Peziarahan iman tanpa kenal lelah dari para majusi membawa mereka dalam perjumpaan dengan Yesus. Mereka bertemu dengan Sang Raja itu, dan memberi persembahan yang mewakili harapan dan iman mereka. Para majusi yang terhormat itu menaklukan diri dengan bersujud kepada Yesus setelah melakukan peziarahan iman yang panjang. Pencarian akan kebenaran selama hidup mereka menemukan titik kulminasinya ketika mereka berjumpa dengan Sang Kebenaran itu sendiri.

III.
Hidup kita sebagai orang percaya adalah juga sebuah pengembaraan iman. Ada waktu dimana kita merasa kuat dan merasa amat mengenalNya. Namun ada waktu dimana kita merasa lemah dan merasa jauh dariNya. Ada banyak ketidakpastian dalam pengembaraan itu.

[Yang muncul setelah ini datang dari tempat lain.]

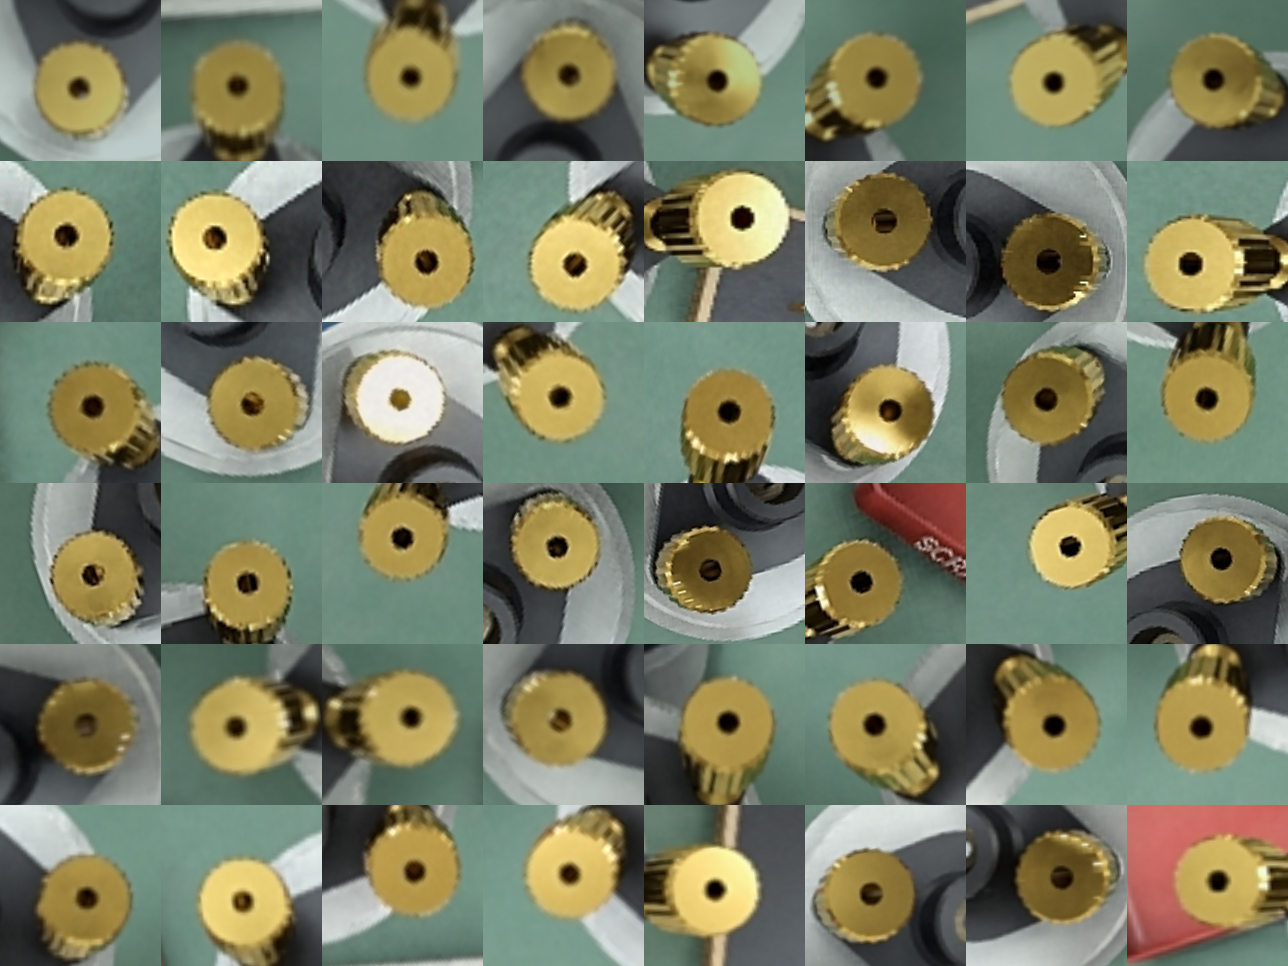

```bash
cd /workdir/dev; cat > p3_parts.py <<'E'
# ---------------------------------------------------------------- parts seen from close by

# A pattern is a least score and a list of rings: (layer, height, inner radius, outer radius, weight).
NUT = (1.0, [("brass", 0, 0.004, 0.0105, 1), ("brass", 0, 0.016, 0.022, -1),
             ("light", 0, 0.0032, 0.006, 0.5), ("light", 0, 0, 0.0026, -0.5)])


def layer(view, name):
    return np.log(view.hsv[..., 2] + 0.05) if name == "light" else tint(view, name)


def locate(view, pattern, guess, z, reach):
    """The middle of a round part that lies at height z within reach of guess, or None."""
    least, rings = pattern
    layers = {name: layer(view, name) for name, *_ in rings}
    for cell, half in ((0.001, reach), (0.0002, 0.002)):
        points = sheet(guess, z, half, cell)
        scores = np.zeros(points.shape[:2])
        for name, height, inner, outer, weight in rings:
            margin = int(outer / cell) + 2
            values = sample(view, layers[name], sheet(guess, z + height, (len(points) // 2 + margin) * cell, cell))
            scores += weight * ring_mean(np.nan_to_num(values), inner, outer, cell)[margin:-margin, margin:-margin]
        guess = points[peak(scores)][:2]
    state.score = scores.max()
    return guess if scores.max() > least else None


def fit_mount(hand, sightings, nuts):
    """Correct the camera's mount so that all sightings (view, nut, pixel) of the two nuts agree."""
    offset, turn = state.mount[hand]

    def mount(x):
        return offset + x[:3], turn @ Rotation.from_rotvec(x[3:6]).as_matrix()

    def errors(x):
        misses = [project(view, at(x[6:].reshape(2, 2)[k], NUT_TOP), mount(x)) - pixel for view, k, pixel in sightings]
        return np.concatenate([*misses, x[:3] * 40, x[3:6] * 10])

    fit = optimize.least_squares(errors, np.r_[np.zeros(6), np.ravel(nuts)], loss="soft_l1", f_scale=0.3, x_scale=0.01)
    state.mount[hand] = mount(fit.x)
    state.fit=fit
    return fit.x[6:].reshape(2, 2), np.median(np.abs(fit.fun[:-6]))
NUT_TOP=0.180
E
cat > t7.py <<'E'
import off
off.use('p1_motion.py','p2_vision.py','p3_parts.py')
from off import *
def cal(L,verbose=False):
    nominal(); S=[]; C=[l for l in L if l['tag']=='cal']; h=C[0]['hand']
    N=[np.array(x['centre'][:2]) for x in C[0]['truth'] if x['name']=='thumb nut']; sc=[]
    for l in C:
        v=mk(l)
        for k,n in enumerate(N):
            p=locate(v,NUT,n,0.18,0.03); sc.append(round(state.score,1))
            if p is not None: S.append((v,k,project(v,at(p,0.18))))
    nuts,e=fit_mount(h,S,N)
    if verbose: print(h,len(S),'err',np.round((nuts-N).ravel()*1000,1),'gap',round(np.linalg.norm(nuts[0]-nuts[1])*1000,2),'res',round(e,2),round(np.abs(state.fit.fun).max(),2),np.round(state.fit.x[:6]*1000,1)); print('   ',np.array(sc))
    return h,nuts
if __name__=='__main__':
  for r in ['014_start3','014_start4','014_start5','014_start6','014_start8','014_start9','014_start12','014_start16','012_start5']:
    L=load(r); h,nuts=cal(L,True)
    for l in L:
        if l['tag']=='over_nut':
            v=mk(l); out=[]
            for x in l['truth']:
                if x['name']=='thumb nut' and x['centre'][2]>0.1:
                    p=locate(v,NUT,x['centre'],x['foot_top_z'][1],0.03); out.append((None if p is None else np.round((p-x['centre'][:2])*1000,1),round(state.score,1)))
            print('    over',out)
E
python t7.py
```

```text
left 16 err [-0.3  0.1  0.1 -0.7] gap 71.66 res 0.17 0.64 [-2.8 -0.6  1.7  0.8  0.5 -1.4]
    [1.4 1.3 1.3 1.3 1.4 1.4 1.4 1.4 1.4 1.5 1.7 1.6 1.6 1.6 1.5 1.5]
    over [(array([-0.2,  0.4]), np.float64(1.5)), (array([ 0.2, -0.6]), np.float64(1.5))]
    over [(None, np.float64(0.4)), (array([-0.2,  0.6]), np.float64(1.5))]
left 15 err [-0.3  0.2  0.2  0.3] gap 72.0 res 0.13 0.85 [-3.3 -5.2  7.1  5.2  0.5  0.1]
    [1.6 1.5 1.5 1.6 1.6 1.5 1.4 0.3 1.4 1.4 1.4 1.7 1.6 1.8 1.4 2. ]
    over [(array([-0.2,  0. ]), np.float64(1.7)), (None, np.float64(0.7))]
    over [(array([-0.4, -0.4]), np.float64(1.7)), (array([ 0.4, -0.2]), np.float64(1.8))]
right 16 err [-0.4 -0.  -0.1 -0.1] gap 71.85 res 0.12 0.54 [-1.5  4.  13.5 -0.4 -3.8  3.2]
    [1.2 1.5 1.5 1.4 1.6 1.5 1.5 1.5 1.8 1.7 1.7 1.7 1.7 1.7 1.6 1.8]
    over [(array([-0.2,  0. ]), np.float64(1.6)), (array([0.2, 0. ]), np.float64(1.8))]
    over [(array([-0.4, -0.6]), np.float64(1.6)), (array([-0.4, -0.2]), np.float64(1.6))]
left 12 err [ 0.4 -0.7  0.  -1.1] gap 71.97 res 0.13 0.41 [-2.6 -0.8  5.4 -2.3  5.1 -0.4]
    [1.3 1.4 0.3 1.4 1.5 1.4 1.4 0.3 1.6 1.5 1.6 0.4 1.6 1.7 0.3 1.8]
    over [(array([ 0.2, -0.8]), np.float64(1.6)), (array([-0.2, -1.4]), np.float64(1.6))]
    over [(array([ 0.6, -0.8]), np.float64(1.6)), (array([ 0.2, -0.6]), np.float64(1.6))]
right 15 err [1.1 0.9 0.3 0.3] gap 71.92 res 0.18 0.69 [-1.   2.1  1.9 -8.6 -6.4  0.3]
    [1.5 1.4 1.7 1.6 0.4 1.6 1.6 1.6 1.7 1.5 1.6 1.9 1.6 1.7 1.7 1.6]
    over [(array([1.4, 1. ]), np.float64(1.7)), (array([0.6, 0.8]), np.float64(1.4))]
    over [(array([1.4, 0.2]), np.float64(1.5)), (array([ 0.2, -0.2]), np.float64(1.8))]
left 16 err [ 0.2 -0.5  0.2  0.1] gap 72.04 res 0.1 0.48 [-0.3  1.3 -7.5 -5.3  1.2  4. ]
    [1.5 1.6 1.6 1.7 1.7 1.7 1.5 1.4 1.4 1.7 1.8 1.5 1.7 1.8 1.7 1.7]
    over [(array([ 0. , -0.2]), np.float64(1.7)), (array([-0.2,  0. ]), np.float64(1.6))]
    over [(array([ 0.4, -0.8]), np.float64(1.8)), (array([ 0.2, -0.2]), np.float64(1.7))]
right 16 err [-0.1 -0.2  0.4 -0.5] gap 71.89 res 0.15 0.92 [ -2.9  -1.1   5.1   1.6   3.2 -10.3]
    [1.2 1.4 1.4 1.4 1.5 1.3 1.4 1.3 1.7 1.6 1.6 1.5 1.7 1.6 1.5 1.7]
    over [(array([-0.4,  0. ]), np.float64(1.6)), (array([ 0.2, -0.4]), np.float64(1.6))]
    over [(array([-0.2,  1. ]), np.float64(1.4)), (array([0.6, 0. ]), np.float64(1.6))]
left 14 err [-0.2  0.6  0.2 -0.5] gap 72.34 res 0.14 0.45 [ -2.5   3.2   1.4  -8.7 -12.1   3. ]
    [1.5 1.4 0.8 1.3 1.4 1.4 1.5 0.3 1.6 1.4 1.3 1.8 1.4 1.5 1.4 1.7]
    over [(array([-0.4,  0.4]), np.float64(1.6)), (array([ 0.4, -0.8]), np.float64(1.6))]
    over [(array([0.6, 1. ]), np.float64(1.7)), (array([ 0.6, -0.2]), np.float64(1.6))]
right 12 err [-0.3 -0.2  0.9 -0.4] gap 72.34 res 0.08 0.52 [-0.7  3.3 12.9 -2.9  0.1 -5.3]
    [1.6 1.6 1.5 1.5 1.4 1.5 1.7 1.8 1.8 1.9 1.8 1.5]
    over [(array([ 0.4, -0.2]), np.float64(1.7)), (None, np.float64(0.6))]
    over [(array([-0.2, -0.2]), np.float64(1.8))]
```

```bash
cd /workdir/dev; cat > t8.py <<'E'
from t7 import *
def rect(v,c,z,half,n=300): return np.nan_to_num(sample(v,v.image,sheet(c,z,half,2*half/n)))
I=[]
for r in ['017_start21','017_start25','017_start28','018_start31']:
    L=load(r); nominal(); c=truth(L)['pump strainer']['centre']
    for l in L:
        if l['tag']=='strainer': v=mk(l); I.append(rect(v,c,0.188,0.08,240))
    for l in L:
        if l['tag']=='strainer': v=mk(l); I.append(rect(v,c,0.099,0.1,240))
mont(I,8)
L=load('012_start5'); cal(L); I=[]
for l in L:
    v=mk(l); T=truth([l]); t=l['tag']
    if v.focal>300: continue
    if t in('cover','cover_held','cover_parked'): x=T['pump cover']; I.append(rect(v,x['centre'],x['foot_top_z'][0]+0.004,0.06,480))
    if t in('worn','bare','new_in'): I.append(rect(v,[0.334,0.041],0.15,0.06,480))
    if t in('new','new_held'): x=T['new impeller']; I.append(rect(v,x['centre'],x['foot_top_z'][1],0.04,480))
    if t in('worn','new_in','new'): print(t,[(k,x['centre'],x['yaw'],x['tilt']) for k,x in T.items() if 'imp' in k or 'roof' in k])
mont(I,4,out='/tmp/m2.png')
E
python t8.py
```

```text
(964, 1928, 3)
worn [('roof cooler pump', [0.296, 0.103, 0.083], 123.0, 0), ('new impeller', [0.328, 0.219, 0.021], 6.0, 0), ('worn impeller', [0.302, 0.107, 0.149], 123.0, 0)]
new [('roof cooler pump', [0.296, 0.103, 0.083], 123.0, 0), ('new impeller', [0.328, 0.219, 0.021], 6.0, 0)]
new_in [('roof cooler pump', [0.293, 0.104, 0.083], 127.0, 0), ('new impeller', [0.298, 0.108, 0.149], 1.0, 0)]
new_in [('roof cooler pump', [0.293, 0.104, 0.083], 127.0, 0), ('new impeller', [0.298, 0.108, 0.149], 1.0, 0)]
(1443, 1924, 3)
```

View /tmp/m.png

Pengembaraan itu bisa membawa kita kepada petualangan di jalan yang ‘tersesat’ dan ‘membingungkan’ kita, ketika kita kehilangan arah dalam kehidupan kita. Orang Majusi menatap kepada sang bintang sebagai petunjuk yang tidak mungkin salah dalam  mengarungi pengembaraan imannya itu. Meski mengikuti petunjuk itu berarti penuh resiko dan bahaya. Namun hasrat untuk mengerti dan memahami makna di balik bintang itu jauh lebih besar dibandingkan kesadaran akan bahaya dan kesulitan dalam masa pengembaraannya itu.

Peziarahan iman kita itu seumur hidup. Hasrat yang meluap-luap untuk selalu bertanya tentang Tuhan dan kehendakNya adalah sebuah hasrat yang memandu kita untuk menemukan iman yang sejati. Tidak jarang, kita harus melewati kesulitan dan kesukaran dalam pengembaraan iman yang panjang itu.

Dalam situasi hidup yang pelik dan sulit, kita sering mempertanyakan ‘eksistensi’ (kehadiran) Tuhan. Itulah proses pengembaraan iman yang tersulit, meski itu sangat wajar dan alamiah dalam hidup kita. Iman Ayub mengembara dalam berbagai tragedi yang dialaminya. Ia bertanya dan sekaligus “menggugat” Tuhan.  ‘Apa salahku? Apa dosaku? Kenapa ini harus terjadi, bukankah aku hidup taat kepadaMu’. Namun gugatan Ayub diikuti dengan penaklukan diri kepada iman yang menuntunnya kepada Sang Khalik itu. Dan ia selamat dalam pengembaraan imannya itu.

Berbahagialah mereka yang berhadapan dengan kesulitan dalam pengembaraan imannya. Mereka akan memiliki iman yang sejati, utuh, kuat, dan tak tergoyahkan.